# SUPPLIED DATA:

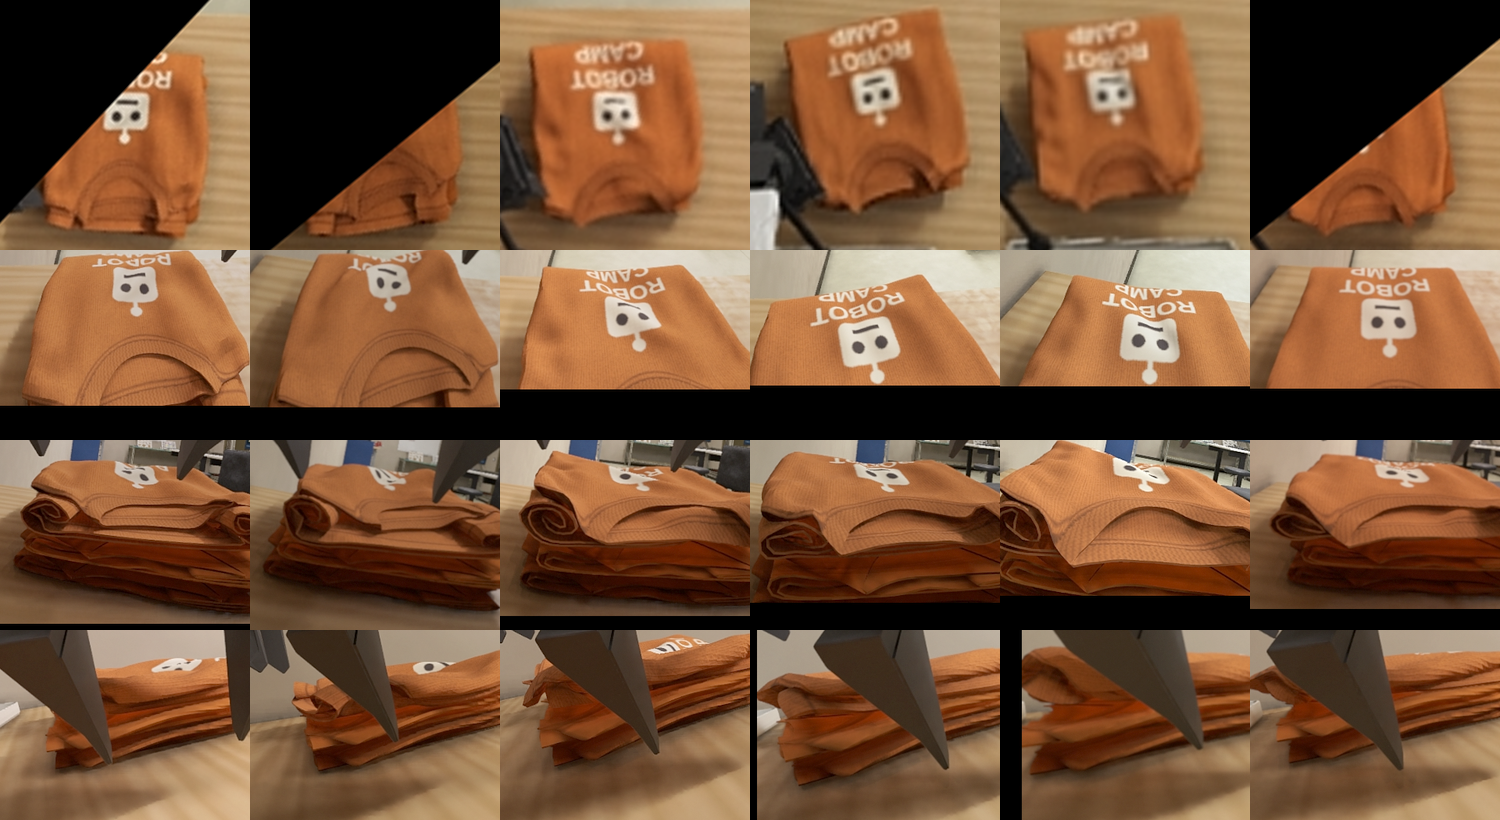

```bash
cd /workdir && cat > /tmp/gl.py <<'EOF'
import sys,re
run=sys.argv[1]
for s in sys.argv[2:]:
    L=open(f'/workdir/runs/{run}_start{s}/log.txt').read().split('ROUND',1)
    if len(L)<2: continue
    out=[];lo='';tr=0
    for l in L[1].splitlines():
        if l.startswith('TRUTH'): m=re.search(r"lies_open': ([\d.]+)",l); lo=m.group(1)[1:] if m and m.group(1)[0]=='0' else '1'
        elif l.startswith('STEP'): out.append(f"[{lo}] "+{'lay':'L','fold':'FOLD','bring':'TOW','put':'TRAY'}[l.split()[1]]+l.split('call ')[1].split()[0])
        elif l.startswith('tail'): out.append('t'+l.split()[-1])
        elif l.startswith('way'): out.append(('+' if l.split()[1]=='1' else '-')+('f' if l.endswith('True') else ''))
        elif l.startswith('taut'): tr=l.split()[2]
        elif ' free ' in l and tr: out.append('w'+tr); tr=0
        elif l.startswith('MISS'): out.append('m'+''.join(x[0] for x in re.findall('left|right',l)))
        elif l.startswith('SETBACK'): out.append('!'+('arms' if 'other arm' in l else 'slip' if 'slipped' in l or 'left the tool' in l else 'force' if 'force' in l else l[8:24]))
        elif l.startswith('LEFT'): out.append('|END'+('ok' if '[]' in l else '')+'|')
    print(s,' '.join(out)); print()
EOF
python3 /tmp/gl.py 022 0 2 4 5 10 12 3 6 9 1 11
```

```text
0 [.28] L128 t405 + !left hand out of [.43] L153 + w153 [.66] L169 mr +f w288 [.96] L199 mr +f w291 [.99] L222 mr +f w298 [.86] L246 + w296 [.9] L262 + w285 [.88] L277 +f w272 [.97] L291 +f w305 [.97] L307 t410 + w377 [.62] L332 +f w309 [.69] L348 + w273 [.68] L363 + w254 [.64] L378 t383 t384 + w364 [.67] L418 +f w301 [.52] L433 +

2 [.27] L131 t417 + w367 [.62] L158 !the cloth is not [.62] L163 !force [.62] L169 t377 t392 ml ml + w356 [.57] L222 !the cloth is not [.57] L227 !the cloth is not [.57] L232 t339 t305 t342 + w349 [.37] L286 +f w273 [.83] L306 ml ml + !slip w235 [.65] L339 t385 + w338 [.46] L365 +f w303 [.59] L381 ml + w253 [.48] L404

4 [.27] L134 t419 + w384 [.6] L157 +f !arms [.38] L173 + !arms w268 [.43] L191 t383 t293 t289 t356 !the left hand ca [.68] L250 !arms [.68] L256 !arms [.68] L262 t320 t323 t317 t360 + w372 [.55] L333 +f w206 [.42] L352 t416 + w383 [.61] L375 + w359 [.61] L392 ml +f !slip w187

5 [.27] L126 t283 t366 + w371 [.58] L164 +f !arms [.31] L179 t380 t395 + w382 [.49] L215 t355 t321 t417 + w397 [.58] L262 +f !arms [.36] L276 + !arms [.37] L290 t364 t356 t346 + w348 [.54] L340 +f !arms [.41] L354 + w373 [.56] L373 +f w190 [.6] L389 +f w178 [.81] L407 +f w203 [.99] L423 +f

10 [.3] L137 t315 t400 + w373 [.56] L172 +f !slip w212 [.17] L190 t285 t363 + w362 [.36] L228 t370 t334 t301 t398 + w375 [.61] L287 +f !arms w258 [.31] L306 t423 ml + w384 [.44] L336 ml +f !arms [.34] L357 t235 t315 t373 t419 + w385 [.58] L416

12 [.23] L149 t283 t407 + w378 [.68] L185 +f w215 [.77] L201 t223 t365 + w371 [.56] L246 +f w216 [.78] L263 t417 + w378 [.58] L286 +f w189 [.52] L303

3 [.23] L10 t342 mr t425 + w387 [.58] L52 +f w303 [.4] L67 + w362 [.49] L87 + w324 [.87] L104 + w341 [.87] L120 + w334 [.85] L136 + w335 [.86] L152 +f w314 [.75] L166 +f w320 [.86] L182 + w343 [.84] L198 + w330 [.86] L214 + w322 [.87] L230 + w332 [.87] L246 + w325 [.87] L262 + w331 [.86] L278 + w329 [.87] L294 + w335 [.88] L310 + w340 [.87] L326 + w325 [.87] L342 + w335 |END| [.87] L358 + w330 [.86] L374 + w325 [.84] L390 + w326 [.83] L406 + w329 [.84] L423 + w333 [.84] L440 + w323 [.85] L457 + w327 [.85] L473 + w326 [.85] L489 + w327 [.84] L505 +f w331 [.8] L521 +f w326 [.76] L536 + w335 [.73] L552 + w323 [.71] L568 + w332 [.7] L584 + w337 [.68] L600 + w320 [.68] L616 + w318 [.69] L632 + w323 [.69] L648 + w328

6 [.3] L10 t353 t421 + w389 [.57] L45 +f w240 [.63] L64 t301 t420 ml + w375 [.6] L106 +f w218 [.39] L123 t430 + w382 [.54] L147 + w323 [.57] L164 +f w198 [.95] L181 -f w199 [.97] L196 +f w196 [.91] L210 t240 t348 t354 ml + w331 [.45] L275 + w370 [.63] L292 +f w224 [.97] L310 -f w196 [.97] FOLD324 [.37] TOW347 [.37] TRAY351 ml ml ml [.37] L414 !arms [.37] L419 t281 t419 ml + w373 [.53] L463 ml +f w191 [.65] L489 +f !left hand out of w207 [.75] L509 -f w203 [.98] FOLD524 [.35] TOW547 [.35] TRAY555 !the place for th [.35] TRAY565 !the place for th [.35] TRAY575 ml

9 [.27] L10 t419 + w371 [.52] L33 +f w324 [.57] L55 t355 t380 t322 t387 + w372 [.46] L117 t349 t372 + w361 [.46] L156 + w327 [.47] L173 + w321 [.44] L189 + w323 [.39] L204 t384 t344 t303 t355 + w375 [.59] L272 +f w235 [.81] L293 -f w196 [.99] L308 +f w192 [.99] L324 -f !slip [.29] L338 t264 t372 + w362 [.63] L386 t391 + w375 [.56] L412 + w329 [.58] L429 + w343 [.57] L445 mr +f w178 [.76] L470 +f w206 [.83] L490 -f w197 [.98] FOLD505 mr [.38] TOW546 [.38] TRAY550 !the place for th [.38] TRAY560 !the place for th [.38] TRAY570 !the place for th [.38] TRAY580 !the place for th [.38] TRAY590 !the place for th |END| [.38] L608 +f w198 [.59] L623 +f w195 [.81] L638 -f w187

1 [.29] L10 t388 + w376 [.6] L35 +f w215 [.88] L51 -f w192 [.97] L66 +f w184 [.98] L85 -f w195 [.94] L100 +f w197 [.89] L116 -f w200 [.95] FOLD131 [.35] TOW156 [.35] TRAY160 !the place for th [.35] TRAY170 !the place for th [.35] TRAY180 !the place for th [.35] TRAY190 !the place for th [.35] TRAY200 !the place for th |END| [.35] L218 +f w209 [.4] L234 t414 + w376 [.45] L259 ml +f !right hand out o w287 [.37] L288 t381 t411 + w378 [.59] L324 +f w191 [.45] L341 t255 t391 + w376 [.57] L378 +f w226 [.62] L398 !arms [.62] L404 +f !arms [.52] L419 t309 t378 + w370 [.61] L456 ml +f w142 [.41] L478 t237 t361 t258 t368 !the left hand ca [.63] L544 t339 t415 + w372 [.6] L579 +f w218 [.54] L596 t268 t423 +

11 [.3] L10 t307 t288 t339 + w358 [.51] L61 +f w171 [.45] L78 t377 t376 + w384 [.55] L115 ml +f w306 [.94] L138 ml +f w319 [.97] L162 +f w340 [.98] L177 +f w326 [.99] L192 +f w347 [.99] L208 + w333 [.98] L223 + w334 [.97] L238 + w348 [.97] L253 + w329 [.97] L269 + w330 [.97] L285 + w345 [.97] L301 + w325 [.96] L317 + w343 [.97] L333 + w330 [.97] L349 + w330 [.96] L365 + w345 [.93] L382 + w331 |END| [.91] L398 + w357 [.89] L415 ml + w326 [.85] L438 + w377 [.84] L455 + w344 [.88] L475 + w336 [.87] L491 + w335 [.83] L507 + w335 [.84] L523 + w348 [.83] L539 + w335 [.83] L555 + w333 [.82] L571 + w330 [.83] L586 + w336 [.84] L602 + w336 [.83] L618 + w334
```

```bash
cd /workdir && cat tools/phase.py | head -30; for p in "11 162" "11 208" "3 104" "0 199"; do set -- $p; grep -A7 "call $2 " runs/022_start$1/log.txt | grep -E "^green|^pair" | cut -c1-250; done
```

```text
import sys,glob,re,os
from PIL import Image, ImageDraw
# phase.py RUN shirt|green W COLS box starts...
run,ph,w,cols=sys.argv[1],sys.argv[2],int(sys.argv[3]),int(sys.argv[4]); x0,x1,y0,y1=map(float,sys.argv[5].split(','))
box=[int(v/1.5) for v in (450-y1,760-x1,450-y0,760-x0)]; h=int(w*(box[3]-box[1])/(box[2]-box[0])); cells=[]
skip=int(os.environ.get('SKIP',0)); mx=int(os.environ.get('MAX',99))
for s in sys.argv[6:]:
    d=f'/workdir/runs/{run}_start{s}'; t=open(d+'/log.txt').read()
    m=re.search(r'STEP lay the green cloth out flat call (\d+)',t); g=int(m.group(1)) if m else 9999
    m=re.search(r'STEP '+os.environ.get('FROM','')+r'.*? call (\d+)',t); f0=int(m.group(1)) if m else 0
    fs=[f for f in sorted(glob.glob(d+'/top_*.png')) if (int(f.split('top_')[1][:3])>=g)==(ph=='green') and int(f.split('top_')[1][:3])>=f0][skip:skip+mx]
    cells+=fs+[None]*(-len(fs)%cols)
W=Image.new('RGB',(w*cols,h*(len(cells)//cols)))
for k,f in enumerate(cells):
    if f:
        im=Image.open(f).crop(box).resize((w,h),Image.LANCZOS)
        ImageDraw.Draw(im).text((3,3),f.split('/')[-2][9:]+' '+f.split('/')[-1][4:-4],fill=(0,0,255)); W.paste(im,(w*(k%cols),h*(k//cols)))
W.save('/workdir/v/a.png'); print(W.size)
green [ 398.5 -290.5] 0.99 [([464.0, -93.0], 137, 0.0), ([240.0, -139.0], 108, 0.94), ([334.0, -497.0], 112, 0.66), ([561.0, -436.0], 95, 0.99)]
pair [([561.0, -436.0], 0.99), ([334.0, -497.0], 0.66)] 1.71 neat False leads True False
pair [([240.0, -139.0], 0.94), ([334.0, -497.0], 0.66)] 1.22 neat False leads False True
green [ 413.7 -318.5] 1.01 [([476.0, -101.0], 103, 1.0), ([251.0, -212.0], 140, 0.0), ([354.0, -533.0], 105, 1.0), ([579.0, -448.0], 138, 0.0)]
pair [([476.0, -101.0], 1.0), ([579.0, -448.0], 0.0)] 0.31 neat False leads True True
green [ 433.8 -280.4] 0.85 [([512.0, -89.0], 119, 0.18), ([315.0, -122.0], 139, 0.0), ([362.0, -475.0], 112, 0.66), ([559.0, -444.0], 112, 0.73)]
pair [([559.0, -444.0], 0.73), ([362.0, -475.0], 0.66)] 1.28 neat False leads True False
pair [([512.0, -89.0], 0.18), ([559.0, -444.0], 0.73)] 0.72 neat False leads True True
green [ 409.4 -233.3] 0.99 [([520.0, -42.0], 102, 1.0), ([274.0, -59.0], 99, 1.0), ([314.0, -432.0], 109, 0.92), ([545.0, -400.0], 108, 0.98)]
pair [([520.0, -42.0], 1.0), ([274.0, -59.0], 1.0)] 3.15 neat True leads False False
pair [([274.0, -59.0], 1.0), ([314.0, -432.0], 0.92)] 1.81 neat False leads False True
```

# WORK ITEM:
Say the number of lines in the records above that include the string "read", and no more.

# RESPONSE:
2